Nepal ranks as the second richest country in the world on inland water resources. With the total theoretical potential of 83,290 MW, Nepal’s economically and technically feasible hydropower potential is estimated between 42,000 MW to more than 50,000 MW (Bhatt, 2017; IFC, 2021). Realizing the great hydropower potential of the country, the Government of Nepal started its hydropower development initiative by establishing its first hydropower station, and South Asia’s second hydropower station, as early as in 1911 with an installed capacity of 500 kilowatts in Pharping (Bhatt, 2017; Bhushal, 2021), which is located about 10 km south of Kathmandu. Despite such a huge potential for hydroelectricity generation and with more than 100 years of journey in hydropower development, Nepal had hydroelectricity generation of only 746 MW until the end of FY 2013/14 (Bhatta, 2017). But there is a remarkable jump in the generation of hydroelectricity in recent years due to the completion of several hydroelectric projects and linking them into the national grid (Table 1). However, except for the Kulekhani, almost all hydropower plants in Nepal are run-of-the-river (diversion) type, resulting in big fluctuations in the electricity generation capacity during the high and low flow conditions. It is important to have a balance between the run-of-the-river, storage, and pumped storage hydropower plants to maintain uninterrupted supply of hydroelectricity during the base and peak-loads, and to conserve surplus energy during the base-load and use it to generate electricity during the peak-load. Pumped storage hydropower plants can utilize surplus energy during the low electricity demand period for pumping water to the storage and help meeting peak electricity demand by generating electricity using stored water during the peak-load. Storage hydropower (impoundment) facilities can play multiple roles including flood control, irrigation, recreation, aquaculture, and climate change adaptation. Nepalese should be able to get electricity year-round at a fair price.

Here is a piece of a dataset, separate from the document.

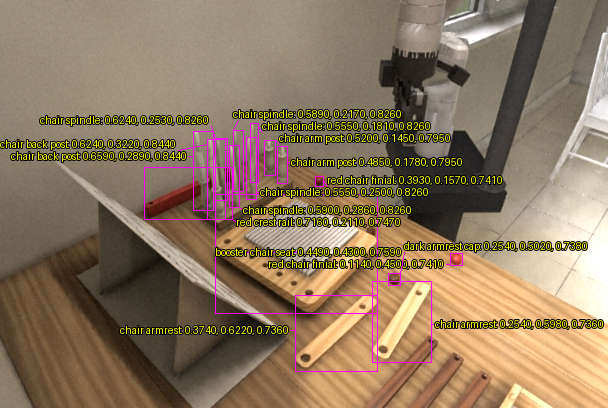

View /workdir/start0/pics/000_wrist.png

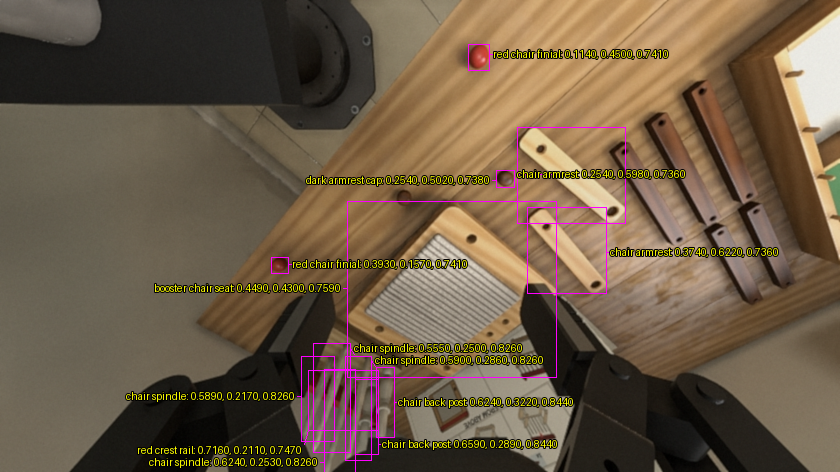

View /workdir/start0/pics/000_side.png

With high priority to hydroelectricity generation over the past several decades from the Government of Nepal coupled with substantial bilateral support, aid from multilateral agencies, and the involvement of public entities, private businesses, individuals, and other stakeholders, Nepal has made remarkable progress on hydroelectricity generation in recent years. Nepal generated 1,233 MW of hydroelectricity in addition to 54 MW from thermal plants and 68 MW from renewable sources by the end of the first eight months of FY 2019/20 (MoE, 2020). With the completion of the 456 MW Upper Tamakoshi Hydroelectric Project (HEP) and its full operation, Nepal’s hydroelectricity generation reaches 1,689 MW, which is 126% increase in the hydroelectricity generation from FY 2013/14. The Upper Tamakoshi is the largest hydroelectric project under operation until this time in Nepal. Nepal’s installed capacity for hydroelectricity generation can be expected to exceed 2,000 MW soon with possibly of exceeding 6,000 MW at not far distant in the future (Table 2). While transmission lines and other necessary infrastructures should be upgraded or built as the hydroelectricity generation continue to increase, increased domestic consumption of hydroelectricity is critical in sustaining the growth of hydropower in Nepal. The successful competition of the Upper Tamakoshi HEP adds a new dimension to hydropower in Nepalese society as it is the largest hydropower plant in the nation, and it is fully funded through domestic resources. Similar funding mechanism can be adopted to the construction of additional large hydropower plants in the country. It is a big step forward for the country’s sustainable economic development. However, one of the major issues in hydroelectricity generation in Nepal is the increased cost of the project primarily due to corruption and the delay in construction. Since there is no open market for hydroelectricity in Nepal, it is important to keep the cost of hydroelectricity projects at minimum so that the electricity price for the public will be at a lower level. Energy security in Nepal requires energy independence and sustainable energy resources along with the availability of reliable and quality energy at affordable price for the Nepalese citizens.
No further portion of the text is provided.